Moreover, 21 percent of those surveyed admitted to medicating their kids with paracetamol, such as Panodil, before sending them to school.

The FOLA parents’ organisation is shocked by the findings.

“I think it is absolutely crazy. It simply cannot be that a child goes to school sick and plays with lots of other children. Then we are faced with the fact that they will infect the whole institution,” said FOLA chair Signe Nielsen.

Pill pushers
At the Børnehuset daycare institution in Silkeborg a meeting was called where parents were implored not to bring their sick children to school.

At Børnehuset there are fears that parents prefer to pack their kids off with a pill without informing teachers.

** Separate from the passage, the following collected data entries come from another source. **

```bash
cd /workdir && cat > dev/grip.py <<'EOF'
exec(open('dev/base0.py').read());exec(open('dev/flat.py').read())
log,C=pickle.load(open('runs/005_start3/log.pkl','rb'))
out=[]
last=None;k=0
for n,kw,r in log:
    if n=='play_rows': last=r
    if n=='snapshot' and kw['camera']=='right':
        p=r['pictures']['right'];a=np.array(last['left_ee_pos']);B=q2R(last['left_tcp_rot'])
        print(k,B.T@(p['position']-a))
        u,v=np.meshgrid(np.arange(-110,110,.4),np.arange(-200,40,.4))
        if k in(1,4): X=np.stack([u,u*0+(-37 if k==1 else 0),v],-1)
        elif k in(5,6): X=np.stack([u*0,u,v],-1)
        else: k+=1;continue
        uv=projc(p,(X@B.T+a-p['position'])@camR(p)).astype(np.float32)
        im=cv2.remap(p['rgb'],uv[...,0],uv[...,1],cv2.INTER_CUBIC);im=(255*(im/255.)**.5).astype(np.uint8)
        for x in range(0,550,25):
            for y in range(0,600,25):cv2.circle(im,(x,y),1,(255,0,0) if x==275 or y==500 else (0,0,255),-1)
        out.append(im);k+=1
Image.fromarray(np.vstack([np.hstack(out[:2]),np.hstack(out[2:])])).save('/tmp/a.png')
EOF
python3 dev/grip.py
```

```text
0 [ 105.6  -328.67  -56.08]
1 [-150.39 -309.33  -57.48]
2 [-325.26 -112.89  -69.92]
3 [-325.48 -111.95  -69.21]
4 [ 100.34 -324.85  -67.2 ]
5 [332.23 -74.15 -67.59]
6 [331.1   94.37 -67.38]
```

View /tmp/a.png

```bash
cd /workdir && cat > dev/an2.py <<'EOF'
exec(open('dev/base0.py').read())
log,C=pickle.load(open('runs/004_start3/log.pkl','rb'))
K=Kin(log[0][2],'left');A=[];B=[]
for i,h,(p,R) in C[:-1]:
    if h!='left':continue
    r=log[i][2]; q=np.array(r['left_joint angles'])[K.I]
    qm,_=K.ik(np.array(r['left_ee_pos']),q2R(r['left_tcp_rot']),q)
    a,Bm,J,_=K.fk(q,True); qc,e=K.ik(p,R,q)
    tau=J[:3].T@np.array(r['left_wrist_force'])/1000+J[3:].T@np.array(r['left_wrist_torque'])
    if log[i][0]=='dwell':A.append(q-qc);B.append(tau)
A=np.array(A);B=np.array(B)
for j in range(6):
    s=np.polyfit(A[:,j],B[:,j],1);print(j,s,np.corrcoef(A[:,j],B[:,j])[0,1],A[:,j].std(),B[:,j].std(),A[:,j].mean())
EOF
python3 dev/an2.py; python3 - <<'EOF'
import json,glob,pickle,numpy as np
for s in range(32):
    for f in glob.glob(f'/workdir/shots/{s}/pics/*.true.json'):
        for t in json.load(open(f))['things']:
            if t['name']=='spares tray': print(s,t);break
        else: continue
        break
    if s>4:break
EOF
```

“We occasionally have children who that they have had a pill for breakfast,” said headteacher Susanne Bødker. “You might think that it is a Panodil more than a vitamin pill, if it is a child who has just been sick, for example.”

Parents sick and tired
Parents, when confronted, often cite pressure at work as a reason for not being able to stay at home with their children.

Many declare that they simply cannot take another day off, as they are afraid of being fired.

Allan Randrup Thomsen, a professor of virology at KU, has heavily criticised the parents’ actions, describing the current situation as a “vicious circle”.

“It promotes the spread of viruses, and it adds momentum to a cycle where parents are pressured by high levels of sick-leave. If they then choose to send the children to daycare while they are still recovering, they keep the epidemic going in daycares, and this in turn puts a greater burden on the parents.”